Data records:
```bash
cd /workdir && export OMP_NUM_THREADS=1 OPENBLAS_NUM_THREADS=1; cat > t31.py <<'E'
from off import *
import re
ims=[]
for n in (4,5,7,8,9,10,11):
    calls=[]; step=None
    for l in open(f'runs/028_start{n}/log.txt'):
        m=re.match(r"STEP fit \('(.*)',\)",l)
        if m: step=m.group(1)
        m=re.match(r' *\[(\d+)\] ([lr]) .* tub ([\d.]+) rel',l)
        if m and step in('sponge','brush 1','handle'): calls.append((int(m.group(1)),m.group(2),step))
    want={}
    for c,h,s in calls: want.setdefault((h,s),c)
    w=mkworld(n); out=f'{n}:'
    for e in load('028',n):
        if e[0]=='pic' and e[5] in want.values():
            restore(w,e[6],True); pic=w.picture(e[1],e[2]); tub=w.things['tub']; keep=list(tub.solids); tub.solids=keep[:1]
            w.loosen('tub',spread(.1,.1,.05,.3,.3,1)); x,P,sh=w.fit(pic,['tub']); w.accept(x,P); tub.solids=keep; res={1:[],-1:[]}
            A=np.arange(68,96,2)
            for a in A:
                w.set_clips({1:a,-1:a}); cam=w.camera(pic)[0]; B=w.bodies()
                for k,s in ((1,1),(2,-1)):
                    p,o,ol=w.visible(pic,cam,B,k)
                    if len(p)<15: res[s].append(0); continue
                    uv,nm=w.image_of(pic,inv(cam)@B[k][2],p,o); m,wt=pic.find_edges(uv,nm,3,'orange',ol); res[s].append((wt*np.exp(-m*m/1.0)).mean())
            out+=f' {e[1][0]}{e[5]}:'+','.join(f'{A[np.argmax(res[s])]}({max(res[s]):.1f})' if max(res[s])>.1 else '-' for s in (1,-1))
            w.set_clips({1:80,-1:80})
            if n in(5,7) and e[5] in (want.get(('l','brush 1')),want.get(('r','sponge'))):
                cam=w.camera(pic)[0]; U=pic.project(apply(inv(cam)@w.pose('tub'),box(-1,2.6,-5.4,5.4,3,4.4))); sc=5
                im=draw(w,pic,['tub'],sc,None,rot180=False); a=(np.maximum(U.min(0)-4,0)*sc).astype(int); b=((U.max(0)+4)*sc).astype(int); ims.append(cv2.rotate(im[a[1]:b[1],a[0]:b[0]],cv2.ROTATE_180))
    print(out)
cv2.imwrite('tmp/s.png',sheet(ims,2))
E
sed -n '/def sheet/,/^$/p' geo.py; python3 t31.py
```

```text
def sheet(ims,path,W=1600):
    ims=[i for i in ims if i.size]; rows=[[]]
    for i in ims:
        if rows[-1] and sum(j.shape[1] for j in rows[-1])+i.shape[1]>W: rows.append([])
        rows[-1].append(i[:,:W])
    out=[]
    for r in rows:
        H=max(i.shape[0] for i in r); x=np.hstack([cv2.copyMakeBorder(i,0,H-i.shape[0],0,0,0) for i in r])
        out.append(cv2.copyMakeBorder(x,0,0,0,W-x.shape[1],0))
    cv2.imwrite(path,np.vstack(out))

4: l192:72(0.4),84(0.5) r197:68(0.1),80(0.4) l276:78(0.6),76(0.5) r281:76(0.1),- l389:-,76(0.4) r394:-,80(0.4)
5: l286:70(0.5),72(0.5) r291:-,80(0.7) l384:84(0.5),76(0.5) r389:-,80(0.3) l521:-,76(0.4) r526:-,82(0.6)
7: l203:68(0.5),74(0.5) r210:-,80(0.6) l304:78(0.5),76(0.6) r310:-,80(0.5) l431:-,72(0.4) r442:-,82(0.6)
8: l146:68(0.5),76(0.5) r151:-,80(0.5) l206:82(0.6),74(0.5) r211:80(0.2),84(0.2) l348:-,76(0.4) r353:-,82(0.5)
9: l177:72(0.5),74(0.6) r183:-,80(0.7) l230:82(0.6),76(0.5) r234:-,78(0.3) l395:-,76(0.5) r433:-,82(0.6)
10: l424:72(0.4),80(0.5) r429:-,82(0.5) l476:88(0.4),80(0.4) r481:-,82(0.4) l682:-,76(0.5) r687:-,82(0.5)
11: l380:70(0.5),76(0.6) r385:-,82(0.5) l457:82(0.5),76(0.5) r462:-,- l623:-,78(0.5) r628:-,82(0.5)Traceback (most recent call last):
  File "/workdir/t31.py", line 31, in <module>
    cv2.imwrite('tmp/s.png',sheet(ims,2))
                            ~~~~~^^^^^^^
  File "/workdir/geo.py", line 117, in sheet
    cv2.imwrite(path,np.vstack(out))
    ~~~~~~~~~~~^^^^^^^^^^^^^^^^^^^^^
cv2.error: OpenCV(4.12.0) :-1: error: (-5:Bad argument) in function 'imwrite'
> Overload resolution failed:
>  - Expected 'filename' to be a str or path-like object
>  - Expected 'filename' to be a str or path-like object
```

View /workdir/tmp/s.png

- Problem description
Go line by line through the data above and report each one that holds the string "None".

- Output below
    calls=[]; step=None
                im=draw(w,pic,['tub'],sc,None,rot180=False); a=(np.maximum(U.min(0)-4,0)*sc).astype(int); b=((U.max(0)+4)*sc).astype(int); ims.append(cv2.rotate(im[a[1]:b[1],a[0]:b[0]],cv2.ROTATE_180))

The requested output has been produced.